Fig. 18 Tapered hole design for P/M parts. Source: Ref 3

Holes. Through holes in the pressing direction are produced with core rods extending through the punches. Round holes require the least expensive tooling, but many other shapes, such as splines, keys, keyways, D-shapes, squares, and so forth can readily be produced. Blind holes, blind steps in holes, and tapered holes, are also readily pressed. For very large parts, lightening holes are added to reduce weight and the area of compacted surface.

Flanges. A small flange, step, or overhang can be produced by a shelf or step in the die. Separate lower punches are used if the amount of overhang becomes too great to permit ejection without breaking the flange.

Alphanumeric Characters. Numbers, lettering, logos, and other characters can be pressed into surfaces oriented perpendicular to the pressing direction. Recessed lettering is preferred because raised letters are fragile, easily damaged in the green compact, and prevent stacking of parts for sintering.

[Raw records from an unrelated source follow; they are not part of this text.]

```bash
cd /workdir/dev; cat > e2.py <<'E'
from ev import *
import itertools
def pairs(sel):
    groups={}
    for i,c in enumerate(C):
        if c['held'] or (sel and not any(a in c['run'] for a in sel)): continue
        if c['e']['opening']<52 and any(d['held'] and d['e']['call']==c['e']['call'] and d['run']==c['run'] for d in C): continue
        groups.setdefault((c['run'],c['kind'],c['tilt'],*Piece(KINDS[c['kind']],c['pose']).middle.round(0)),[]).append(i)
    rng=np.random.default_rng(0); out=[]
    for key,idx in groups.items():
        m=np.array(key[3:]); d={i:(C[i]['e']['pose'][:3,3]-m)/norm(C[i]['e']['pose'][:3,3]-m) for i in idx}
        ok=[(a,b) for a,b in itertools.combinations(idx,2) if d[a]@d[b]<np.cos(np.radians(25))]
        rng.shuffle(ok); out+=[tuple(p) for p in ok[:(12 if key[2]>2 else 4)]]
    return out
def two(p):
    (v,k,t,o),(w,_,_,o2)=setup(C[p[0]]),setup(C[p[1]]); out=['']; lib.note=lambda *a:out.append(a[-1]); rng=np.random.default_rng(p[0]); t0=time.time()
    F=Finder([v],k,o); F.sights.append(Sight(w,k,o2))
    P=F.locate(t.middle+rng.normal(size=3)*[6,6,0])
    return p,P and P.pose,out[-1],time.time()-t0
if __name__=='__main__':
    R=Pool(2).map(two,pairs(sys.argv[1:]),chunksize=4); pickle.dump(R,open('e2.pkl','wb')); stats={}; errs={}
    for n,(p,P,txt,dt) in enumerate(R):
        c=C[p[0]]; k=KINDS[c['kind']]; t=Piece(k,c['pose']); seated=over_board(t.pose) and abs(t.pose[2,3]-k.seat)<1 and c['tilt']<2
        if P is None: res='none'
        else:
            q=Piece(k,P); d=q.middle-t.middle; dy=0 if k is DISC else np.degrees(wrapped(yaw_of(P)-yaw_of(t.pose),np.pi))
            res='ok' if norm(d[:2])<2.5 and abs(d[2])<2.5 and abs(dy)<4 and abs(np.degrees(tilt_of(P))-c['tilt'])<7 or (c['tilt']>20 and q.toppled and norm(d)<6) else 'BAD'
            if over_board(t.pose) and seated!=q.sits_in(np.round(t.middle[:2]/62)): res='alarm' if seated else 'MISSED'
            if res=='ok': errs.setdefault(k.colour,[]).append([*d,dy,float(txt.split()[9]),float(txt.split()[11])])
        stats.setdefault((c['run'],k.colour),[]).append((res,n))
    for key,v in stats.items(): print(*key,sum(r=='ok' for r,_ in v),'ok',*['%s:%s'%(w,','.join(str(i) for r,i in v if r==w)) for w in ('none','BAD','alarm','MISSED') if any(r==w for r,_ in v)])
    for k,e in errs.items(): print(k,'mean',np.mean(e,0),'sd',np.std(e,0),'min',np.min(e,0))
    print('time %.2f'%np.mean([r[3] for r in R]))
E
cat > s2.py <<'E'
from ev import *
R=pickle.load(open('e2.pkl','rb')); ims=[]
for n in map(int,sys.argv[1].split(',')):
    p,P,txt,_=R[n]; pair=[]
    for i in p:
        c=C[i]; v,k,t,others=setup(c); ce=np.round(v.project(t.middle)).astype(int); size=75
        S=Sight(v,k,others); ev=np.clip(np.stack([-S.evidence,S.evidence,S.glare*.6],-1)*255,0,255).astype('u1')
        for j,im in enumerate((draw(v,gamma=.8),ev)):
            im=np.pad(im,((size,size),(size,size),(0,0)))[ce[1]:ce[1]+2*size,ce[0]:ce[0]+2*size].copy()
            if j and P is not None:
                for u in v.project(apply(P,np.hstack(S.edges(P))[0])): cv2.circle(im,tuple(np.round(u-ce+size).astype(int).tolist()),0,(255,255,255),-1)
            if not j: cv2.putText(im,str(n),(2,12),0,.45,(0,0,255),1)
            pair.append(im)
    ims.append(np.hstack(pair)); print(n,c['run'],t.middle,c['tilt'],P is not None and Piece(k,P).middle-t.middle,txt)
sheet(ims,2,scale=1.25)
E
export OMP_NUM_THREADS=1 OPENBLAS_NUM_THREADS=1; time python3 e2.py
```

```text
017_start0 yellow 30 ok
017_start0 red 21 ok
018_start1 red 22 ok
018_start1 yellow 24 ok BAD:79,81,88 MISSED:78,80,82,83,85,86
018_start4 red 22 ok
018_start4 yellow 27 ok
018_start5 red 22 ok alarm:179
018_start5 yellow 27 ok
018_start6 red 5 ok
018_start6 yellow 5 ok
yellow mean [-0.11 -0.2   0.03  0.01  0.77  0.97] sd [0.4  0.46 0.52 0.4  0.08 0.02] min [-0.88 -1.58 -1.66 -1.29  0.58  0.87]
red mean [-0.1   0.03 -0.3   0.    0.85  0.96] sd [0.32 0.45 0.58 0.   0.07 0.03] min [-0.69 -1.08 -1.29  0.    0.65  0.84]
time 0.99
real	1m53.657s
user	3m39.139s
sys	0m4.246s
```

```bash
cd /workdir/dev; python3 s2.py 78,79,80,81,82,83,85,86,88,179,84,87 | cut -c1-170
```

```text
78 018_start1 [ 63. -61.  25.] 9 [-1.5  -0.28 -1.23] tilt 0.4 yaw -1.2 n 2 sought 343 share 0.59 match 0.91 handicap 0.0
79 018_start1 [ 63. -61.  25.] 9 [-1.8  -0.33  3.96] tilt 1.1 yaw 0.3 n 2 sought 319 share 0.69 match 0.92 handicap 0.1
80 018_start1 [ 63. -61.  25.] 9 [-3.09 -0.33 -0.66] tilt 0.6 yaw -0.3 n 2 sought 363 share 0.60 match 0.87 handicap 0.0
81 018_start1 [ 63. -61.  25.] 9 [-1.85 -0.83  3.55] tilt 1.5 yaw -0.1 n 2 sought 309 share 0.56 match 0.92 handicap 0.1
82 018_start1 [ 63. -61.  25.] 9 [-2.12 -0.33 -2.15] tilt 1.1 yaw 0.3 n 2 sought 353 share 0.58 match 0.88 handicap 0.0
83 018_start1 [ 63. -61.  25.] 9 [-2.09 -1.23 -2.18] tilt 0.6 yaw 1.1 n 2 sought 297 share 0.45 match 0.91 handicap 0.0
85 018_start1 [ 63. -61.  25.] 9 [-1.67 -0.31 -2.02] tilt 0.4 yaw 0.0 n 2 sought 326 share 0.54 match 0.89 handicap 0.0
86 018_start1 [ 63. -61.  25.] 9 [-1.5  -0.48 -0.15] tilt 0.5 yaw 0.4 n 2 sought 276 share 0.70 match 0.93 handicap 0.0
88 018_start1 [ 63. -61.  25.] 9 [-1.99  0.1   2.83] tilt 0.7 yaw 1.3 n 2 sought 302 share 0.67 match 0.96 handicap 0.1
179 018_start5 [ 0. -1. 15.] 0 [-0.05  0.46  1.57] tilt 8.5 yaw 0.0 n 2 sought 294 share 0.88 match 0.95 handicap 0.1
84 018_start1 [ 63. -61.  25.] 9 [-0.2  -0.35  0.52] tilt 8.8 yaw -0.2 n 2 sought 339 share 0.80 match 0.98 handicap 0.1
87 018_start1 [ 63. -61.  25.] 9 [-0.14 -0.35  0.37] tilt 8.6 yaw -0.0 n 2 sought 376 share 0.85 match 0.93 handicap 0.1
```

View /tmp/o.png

Chamfers, Radii, and Bevels. Chamfers are preferred rather than radii on part edges to prevent burring. It is common practice to add a 0.25 mm (0.010 in.) flat at a 45° chamfer; lower chamfer angles may not require the tooling flat.

Hubs and Bosses. Hubs or bosses that provide for drive or alignment rigidity in gears, sprockets, and cams can be readily produced. However, the design should ensure the maximum permissible material between the outside diameter of the hub and the root diameter gear or sprocket features.

Other Features. Additional information on these and other features (slots, grooves, knurls, studs, fillets, countersinks, etc.) can be found in Ref 3. Because shape complexity is a recognized limitation of die compaction, multipiece assembly is a useful alternative, especially where extensive machining would be required. Pulleys, spools, and sprockets have been produced using sinter bonding, brazing, and welding techniques.